Yes, I am in Texas and you are correct in that it won’t change anything in Texas. It should change things in SORNA compliant states, or at least could open it up for debate to change the laws, though we know legislators never reduce penalties. It would also add more fuel to the fire of declaring IML and denial of federal housing assistance as violating Equal Protection, since states could differ even more on what gets you on the registry and what doesn’t. I am curious now, since States control who is on the registry and under what conditions, how… Read more »

@Chris
That’s a good question that’s for sure, wander if it could be am Iml things, now that people are winning agianed these bullshit laws someone has to step in and screw things up😡😡😡

Interesting point Chris F, but I believe that when you plead guilty you are convicted by your own hand. Everyone seems to forget that adjudicatory power of the court ends with imposition of sentence. All those “adjudicated” to be a “sex offender” imposed with “duties” and “restrictions” at a later date are victims of “human trafficking”, “defined by the U.S. Department of Homeland Security as modern-day slavery involving the use of force, fraud, or coercion to obtain labor or a commercial sex act”, at the hands of their government. We have ALL been duped!

No, if you plead guilty and are sentenced to deferred adjudication probation in Texas (“ORDER OF PROBATION WITHOUT ADJUDICATION OF GUILT”), then if you complete your probation successfully, you do not have a conviction.

There was no mention of registration in my sentence, and no mention of it in my plea deal, since there was no registry at the time.

I think this is a dumb move. Who is this Gundy and where did he come from? Has this been on anyone’s radar, moving up through the courts? My reading is that he is essentially agreeing that SORNA (and similar state laws) are not punishment (and therefore prohibited by ex post facto), and that they are in fact “administrative,” but if so are prohibited because the USAG is not allowed to apply these laws retroactively (overstepping his Constitutional authority). If Gundy succeeds, I anticipate that Congress would simply rewrite SORNA to apply to sex offenders convicted before the law’s passage.… Read more »

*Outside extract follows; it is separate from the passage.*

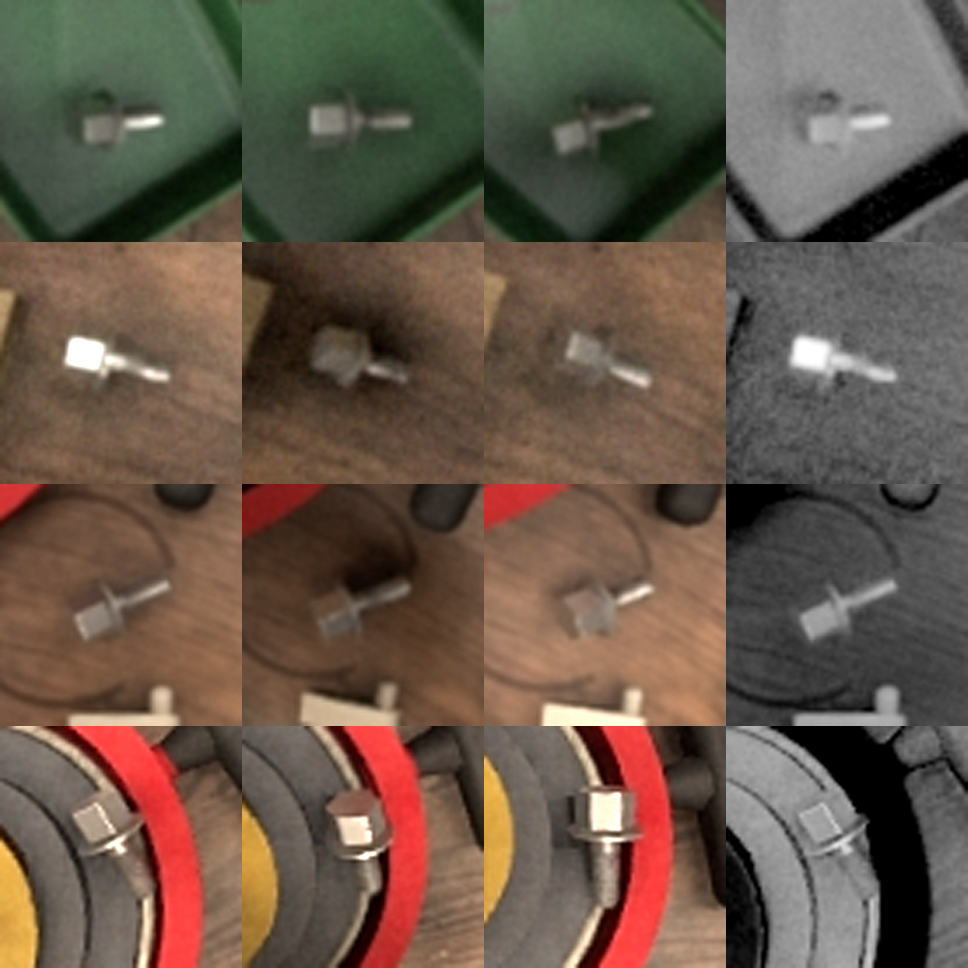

Even if Gundy prevails, I suspect “Illinois Contact” is correct. Just as we witnessed in Pennsylvania, legislators will simply rewrite their way around the Court’s decision to continue implementing the Registry just as they wish to. 😡

⛥⛥ Once again, it is only when everyone has a brother, father, son, uncle, best friend or neighbor on a registry will these Registries ever be abolished.⛥⛥

Until sex offender laws are classified as a form of *punishment*, the root problem with sex offender legislations will never be fixed.

Yes, maybe then – if the Courts give legislators no wiggle room at all – maybe then the Registries will be abolished.

Thanks for posting the link, HB 631. Unfortunately, the piece is very poorly written. A large part of the argument turns on what is – and what is not -“punishment”. And then, whether it is retroactive punishment or not. Very poorly written by its author.

❓❓ Any updates?? ❓❓
1. Do we know if they intend to re-hear this case now that SCOTUS has a full bench?
2. Any idea when we might hear the decision of SCOTUS on this case?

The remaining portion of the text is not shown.